Last edited by CWSmith; 11-07-2010 at 12:51 AM.
Reason: errors, deletions, additions
Re: Slowly but Surely?
Right now there is no reason for businesses or individuals to invest their wealth in jobs here in the USA. Would it be possible to encourage such an investment by doing what other countries do, impose heavy tarrifs and import limits? Every time I hear an economist or politician talk about free trade and open markets, it reminds me that only our markets are truly open for all to trade freely! The choice is simple, bite the bullet now and legislate to "encourage" a return to the USA or continue to see businesses, jobs and American dollars leave.
Originally Posted by CWSmith
Does anyone remember what happened when President Bush tried to save our steel industry and limit foreign imports? Global bullies quickly made it clear that open markets and free trade are meaningless catch phrases. China, europe, vietnam, sri lanka and the rest of the countires that supply us with clothing and most of our consumer goods are not our friends. The corporate leaders who picked up and took their jobs out of the USA , are not our friends. We should be able to have some impact on our destiny, but we need our legislators to work for us and not the folks who wine and dine them.
Last edited by Frankiarmz; 11-06-2010 at 11:26 PM.
Re: Slowly but Surely?
A CEOs job is to maximize the profitability of his Company.
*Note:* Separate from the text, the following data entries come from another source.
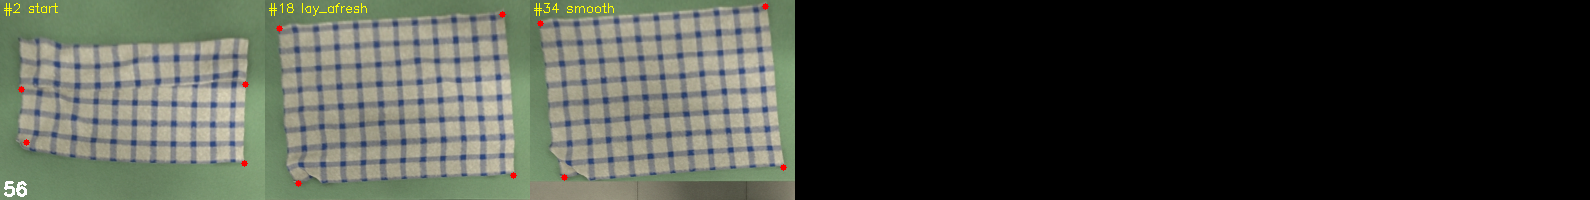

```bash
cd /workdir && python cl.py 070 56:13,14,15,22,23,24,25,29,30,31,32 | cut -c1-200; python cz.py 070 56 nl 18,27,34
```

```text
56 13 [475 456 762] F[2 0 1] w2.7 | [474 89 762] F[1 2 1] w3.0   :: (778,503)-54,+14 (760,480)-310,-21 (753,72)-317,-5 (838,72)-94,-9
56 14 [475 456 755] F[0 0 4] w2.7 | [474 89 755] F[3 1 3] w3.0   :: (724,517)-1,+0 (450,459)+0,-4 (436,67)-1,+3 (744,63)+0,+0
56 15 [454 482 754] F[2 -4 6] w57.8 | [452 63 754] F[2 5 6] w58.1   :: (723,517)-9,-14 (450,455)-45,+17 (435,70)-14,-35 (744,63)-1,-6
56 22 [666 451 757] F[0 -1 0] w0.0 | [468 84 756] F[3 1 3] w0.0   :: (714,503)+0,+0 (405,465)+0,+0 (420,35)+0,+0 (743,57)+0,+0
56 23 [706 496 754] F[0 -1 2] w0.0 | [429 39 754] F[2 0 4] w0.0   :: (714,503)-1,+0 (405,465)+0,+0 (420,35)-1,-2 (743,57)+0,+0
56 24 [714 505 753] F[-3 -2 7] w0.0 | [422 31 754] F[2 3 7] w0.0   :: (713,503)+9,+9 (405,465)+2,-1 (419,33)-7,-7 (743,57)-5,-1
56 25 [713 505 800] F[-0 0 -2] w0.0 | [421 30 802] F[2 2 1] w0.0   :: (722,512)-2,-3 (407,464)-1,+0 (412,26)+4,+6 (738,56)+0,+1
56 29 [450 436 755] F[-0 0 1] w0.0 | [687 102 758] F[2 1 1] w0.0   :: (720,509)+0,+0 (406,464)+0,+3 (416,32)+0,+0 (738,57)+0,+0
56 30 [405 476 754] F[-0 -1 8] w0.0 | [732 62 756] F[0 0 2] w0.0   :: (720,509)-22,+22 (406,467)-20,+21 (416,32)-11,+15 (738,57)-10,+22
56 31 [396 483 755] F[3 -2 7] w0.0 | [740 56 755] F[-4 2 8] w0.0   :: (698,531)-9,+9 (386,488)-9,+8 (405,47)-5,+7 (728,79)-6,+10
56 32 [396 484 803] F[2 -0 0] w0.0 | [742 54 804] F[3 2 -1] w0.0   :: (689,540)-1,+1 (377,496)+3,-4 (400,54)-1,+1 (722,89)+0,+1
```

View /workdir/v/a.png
That's why Obama stimuli, or republican tax cuts, have had and will continue to have no effect on stimulating job recovery. Companies will take the money and use it to maximize their return.
Originally Posted by CWSmith
You have to change the rules of the game to make domestic production more profitable than outsourcing. Or the money is wasted.
Obama stimuli gets spent. Unfortunately, it gets spent on imported goods. Result? No US jobs.
Republican policy promotes tax cuts for corporate America. The invest in expansion of their business so as to maximize their return. That means, outsourced production. Result? No US jobs.
BOTH parties are not getting it done.
NEITHER, and the Tea Party as well for that matter, is addressing CHANGING THE RULES of the game to make domestic production economically favorable.
Plenty can be done in this respect. Import duties and restrictions are necessary. US payroll taxes should be assessed on every single job outsourced by a US company. No goods should be allowed to be imported that aren't manufactured in accordance with the same minimum wage, environmental and occupational safety requirements that US made goods operate under. It can go on an on. Do some of these things and you change the landscape so that China doesn't look so good.
THe US government finds it very difficult to have a direct interest in private corporations. It can be done, but it literally takes an act of Congress (ala GM). But what they CAN do is sponsor and promote development of technology that gives domestic manufacturing an advantage. They CAN develop domestic alternate energy that will give US industry an advantage. They CAN undo the watering down of the "Buy America Act" and get back to forcing government agencies (the largest single consumer by far in the entire world) to buy ONLY USA MADE. They CAN toughen up State Department technology export rules. There are many more steps as well, you get the idea.
Change the rules of the game, and industry will take care of the rest. Government handouts will NOT be needed.
We The People have a responsibility in this too. Buy American. Yes, it will cost more. Accept that sacrifices must be made. THere will be a payoff in the end.